The comedy of embarrassment is a difficult area to get the hang of, as is the comedy of the deliberately bad: just how is the audience supposed to know that what they're seeing is intentionally poor quailty, and will they laugh if they do? Such was the problem facing the makers of Ishtar, one of the most notorious financial disasters in Hollywood history. Writer and director Elaine May had already shown her talent in the field of cringemaking laughs, and in truth for the first quarter of the film she's on familiar ground, showing confidence in setting up the unlikely pairing of Beatty and Hoffman as loveable losers. Of course, considering the two stars were taking home a well publicised five million dollars each, it might have been difficult to accept them in such roles.
Nevertheless, they do show initial promise as Lyle and Chuck (who likes to call himself Hawk, but tells Lyle that this is what women like to call him) reminisce over the short time they've spent together, utterly intent on making it big with their frankly terrible songs - actually written by May and Paul Williams, and the highlight of the film. Every time Beatty and Hoffman take to the stage, the story brightens, and they're convincing as a mediocre to excruciating act. Perhaps a little too convincing, as they seem the same offstage as well. After immersing themselves in their work, Lyle loses his wife, Chuck loses his girlfriend and both lose their savings, meaning they'll take any job in the business we call show. Their agent suggests either a lounge bar gig in Honduras or Morocco, and as the Morocco one pays better, that's where they go.

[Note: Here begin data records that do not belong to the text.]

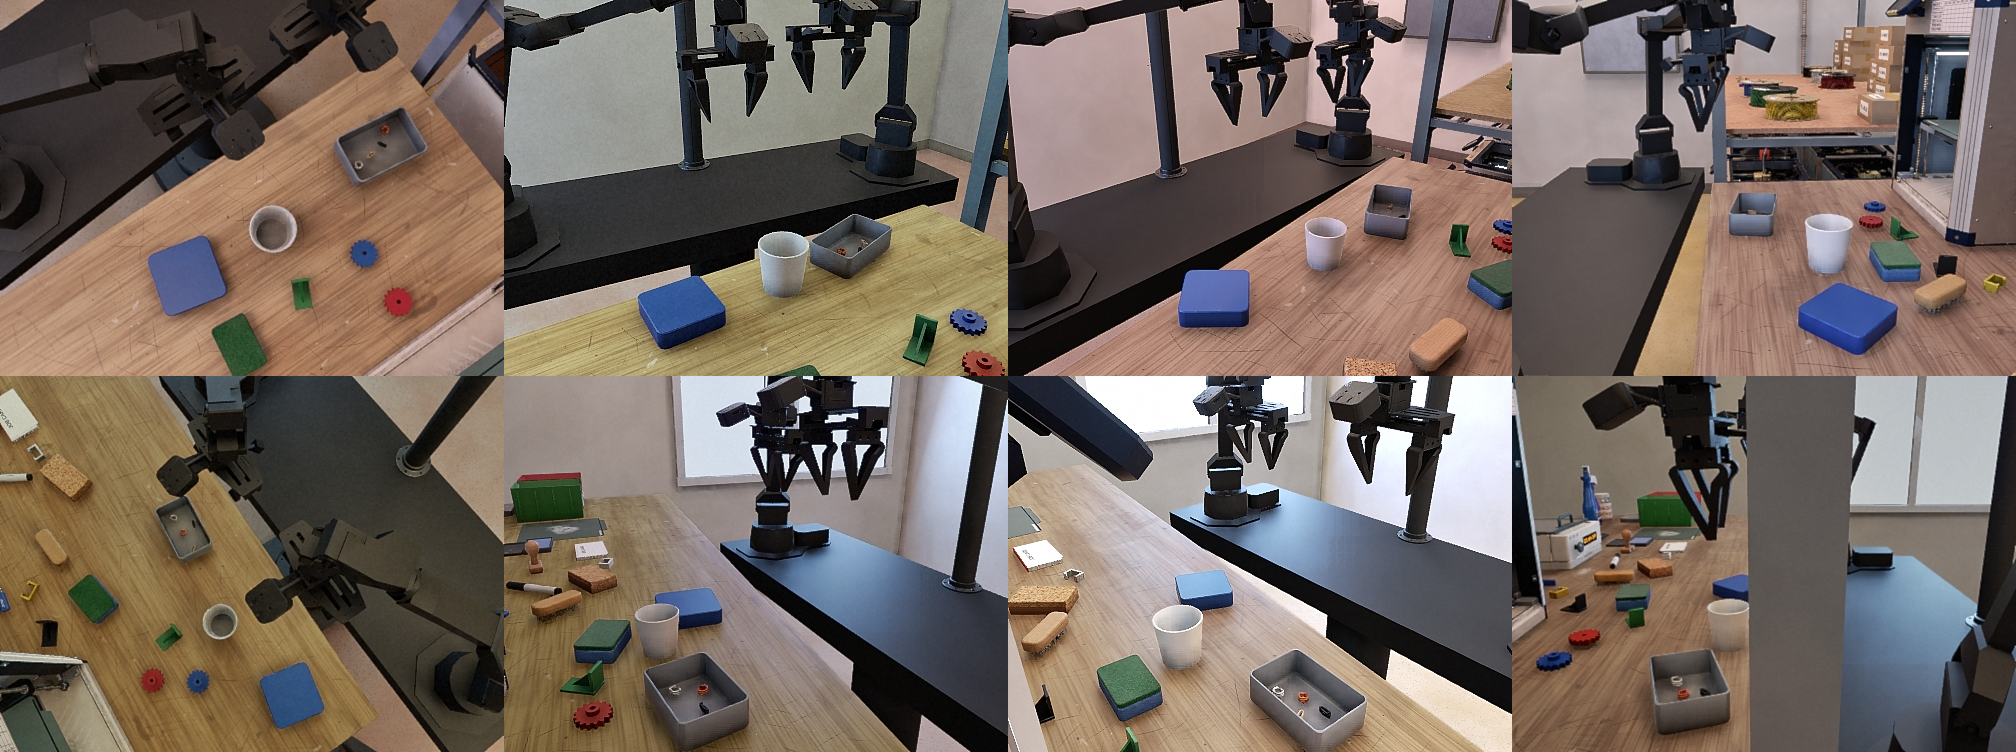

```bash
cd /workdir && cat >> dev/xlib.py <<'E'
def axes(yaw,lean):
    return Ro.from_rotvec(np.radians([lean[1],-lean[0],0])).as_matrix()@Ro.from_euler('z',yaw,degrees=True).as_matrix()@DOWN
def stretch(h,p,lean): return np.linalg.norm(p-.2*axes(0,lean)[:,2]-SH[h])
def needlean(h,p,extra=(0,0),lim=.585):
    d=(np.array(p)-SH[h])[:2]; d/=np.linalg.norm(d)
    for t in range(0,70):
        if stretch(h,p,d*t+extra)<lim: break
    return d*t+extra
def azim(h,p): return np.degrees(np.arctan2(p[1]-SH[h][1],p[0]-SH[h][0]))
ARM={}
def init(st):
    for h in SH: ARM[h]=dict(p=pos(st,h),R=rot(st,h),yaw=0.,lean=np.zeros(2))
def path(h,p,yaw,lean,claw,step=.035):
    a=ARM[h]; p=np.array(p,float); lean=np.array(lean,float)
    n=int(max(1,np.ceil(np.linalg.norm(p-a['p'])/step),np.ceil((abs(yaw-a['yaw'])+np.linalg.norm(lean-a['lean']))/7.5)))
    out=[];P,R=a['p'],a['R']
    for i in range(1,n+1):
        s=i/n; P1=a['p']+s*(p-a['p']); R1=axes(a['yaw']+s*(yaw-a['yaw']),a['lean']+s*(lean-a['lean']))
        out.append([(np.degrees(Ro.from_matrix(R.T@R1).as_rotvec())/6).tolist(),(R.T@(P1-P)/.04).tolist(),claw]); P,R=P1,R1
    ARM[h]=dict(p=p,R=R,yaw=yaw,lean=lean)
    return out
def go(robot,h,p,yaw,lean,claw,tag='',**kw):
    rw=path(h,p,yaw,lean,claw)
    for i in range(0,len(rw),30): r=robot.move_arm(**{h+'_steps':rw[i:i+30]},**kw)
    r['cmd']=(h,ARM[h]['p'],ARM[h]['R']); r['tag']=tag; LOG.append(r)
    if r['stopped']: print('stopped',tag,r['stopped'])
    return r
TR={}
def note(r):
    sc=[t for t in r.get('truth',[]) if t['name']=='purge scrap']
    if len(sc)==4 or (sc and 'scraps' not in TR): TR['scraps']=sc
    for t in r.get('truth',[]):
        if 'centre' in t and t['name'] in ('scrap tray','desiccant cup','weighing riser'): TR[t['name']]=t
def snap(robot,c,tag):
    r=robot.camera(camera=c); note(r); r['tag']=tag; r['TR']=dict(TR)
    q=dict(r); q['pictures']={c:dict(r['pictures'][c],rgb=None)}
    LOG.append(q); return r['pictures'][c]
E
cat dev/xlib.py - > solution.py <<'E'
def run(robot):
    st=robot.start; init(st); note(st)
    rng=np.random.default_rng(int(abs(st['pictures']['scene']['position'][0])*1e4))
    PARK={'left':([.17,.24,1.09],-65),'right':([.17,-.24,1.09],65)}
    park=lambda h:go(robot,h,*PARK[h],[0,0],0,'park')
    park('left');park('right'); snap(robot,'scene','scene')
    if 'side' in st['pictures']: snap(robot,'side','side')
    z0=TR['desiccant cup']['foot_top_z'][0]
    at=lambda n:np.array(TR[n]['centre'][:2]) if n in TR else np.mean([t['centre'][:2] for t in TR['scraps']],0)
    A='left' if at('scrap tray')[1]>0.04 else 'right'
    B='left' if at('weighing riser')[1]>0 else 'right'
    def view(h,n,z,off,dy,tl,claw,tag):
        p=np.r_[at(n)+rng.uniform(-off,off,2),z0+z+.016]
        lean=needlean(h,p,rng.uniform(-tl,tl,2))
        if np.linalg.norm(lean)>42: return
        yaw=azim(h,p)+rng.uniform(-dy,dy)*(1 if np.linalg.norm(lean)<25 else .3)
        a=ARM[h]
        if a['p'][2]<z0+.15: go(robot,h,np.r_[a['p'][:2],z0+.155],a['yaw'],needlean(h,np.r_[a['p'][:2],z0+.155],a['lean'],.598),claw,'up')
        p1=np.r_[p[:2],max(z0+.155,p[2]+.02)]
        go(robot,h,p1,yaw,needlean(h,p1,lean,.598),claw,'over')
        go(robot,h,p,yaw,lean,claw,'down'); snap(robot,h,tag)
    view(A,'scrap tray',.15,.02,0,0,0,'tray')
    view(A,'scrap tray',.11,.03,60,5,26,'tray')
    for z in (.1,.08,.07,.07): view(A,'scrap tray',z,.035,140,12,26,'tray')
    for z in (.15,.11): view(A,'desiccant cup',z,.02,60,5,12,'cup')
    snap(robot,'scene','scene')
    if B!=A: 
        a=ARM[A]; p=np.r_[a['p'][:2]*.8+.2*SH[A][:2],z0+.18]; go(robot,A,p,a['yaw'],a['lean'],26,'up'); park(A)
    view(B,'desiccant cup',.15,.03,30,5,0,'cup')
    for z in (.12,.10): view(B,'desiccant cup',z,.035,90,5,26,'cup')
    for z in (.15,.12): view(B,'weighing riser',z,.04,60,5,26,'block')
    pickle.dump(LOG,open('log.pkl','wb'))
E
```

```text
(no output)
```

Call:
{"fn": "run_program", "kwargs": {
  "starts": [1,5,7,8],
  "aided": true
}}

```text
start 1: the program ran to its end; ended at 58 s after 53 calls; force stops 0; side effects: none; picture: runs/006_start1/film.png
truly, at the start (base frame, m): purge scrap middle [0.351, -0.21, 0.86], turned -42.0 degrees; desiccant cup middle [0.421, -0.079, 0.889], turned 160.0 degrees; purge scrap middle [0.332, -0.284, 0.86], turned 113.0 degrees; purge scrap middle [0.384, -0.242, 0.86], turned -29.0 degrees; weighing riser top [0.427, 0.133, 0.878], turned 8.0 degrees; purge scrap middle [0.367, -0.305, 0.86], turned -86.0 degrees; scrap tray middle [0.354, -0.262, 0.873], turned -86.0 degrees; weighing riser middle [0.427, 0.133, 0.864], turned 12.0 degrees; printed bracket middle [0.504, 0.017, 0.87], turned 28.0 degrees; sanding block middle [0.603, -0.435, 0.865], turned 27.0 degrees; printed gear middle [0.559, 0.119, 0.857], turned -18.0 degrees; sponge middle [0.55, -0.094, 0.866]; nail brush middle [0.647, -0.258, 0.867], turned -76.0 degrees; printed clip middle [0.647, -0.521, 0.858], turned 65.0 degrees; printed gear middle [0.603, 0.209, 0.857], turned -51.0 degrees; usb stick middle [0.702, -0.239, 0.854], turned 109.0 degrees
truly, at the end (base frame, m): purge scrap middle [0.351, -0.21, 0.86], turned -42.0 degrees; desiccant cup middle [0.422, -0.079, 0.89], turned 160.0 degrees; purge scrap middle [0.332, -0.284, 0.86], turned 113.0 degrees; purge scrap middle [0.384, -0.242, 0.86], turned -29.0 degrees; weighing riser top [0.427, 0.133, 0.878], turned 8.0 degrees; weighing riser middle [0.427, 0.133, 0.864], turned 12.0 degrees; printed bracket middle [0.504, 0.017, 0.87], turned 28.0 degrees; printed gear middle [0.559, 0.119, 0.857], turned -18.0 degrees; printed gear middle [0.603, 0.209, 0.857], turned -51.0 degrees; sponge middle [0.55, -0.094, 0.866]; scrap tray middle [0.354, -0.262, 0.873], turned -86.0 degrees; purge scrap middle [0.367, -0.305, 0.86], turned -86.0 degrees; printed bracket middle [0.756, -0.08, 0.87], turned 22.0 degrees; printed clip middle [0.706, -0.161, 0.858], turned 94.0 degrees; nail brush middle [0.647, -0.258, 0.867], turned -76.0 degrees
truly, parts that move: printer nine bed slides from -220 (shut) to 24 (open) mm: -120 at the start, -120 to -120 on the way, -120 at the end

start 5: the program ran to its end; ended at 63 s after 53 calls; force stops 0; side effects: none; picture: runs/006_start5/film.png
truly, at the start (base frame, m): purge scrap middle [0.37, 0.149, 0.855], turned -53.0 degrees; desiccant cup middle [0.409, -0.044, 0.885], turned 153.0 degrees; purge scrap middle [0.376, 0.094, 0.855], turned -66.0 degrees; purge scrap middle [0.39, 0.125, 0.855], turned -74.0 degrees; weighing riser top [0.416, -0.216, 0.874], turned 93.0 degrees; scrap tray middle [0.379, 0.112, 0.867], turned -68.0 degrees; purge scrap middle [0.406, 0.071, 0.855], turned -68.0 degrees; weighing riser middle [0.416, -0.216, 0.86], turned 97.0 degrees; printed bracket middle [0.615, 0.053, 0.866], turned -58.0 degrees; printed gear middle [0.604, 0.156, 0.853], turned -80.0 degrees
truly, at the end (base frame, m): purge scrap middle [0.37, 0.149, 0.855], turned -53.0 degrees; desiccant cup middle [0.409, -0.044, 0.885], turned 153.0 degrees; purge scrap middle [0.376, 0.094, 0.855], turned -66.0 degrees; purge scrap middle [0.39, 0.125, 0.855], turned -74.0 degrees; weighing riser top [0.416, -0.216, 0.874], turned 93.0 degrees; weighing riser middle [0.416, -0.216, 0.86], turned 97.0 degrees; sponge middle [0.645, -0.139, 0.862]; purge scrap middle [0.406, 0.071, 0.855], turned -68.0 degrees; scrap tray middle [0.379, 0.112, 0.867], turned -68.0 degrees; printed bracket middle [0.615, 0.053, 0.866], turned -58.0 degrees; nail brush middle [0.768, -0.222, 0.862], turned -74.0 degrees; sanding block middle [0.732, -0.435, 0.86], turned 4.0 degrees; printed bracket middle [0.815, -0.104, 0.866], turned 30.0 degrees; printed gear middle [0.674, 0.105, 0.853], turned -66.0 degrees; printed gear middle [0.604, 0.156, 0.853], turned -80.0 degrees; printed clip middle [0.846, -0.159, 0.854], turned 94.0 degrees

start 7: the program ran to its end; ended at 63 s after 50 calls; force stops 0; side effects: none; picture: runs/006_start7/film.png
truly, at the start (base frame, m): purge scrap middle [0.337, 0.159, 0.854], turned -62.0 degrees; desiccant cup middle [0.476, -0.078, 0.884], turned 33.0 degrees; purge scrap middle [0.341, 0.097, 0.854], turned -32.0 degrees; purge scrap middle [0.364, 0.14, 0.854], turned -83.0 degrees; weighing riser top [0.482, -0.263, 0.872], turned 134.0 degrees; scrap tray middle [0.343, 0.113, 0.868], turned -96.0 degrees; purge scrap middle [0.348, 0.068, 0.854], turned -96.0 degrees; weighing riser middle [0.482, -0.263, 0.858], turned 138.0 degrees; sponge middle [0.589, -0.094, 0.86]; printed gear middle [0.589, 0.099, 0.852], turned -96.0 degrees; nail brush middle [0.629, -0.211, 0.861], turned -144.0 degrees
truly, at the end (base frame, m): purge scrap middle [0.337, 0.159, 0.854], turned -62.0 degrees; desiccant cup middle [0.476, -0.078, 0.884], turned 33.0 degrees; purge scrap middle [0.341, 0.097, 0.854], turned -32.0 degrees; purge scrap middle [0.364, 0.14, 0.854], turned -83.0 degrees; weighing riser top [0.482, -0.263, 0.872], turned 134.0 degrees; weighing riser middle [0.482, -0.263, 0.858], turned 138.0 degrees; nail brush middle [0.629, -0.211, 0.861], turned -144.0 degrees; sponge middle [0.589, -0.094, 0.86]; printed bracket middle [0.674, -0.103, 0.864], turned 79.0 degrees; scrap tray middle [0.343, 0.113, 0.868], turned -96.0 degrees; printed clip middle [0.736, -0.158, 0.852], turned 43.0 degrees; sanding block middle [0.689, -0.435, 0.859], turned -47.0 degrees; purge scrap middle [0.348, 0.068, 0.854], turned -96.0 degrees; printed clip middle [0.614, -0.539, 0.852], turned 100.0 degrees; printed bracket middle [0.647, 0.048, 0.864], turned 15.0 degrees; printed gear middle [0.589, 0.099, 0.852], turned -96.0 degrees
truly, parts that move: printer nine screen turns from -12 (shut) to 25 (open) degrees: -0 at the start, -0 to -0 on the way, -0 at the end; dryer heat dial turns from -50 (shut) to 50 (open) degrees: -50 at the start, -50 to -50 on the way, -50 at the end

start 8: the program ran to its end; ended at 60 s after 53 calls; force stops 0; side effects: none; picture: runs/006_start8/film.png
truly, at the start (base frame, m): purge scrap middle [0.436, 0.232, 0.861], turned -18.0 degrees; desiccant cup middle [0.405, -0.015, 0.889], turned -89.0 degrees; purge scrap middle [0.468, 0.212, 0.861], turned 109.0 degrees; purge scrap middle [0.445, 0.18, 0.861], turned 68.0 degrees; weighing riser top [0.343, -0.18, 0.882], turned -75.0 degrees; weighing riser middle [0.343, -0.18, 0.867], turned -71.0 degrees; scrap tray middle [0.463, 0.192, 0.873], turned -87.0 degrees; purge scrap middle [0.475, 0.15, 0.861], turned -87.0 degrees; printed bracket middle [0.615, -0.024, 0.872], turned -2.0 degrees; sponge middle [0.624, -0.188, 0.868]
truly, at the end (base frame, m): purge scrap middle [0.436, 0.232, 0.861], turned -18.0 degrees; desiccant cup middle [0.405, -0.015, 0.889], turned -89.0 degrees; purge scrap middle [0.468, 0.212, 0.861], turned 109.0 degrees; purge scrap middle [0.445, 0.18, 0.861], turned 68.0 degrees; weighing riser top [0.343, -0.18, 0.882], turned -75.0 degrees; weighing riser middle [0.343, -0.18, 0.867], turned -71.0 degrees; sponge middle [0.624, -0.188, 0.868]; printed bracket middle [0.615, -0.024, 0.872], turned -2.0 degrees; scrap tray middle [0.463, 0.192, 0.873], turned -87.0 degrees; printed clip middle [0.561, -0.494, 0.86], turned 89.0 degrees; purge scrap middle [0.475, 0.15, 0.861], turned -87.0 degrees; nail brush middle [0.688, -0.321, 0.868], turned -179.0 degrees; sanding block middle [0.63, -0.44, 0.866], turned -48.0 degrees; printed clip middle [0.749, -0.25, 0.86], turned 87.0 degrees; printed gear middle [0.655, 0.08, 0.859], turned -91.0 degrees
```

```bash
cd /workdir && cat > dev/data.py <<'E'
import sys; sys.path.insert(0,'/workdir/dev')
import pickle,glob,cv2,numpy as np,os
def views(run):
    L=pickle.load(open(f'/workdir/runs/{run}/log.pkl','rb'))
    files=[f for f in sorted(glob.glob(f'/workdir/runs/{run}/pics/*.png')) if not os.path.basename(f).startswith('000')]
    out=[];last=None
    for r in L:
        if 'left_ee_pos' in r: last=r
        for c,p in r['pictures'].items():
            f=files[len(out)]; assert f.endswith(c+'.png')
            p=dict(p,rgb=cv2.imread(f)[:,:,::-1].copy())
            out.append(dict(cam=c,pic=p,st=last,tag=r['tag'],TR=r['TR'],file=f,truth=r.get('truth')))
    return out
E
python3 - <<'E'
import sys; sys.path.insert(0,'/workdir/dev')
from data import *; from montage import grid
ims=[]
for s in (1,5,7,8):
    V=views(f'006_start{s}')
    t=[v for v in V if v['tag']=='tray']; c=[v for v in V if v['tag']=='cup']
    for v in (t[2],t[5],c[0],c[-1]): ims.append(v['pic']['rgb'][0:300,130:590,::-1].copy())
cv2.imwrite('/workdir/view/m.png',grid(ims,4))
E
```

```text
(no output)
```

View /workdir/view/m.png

And that's when the laughs, such as they were, go as well. There's only one funny line after they arrive at their destination, and that's from the compere at the hotel introducing, "And now, from the team of Rogers and Clarke - Rogers!" Why is Lyle on his own? Because the heavy handed spy plot has intervened, and Chuck has become embroiled with freedom fighters from the neighbouring country of Ishtar represented by Isabelle Adjani, whose running gag is that she cries a lot of the time (maybe thinking of her hopes of an American career disappearing over the horizon?). Then Chuck is in the pay of the C.I.A. thanks to agent Charles Grodin while Lyle joins up with the rebels; for a team they spend too much time apart. Apparently this was meant to be a throwback to the Bob Hope and Bing Crosby Road movies, but nothing really gels here, although it is interesting that the C.I.A. are the bad guys when it emerges they want to kill our two heroes for the map they are unwittingly carrying. In recent years, it has become fashionable to give Ishtar another chance and reappraise it as unfairly maligned, but it really wasn't that good in the first place. Music by Dave Grusin.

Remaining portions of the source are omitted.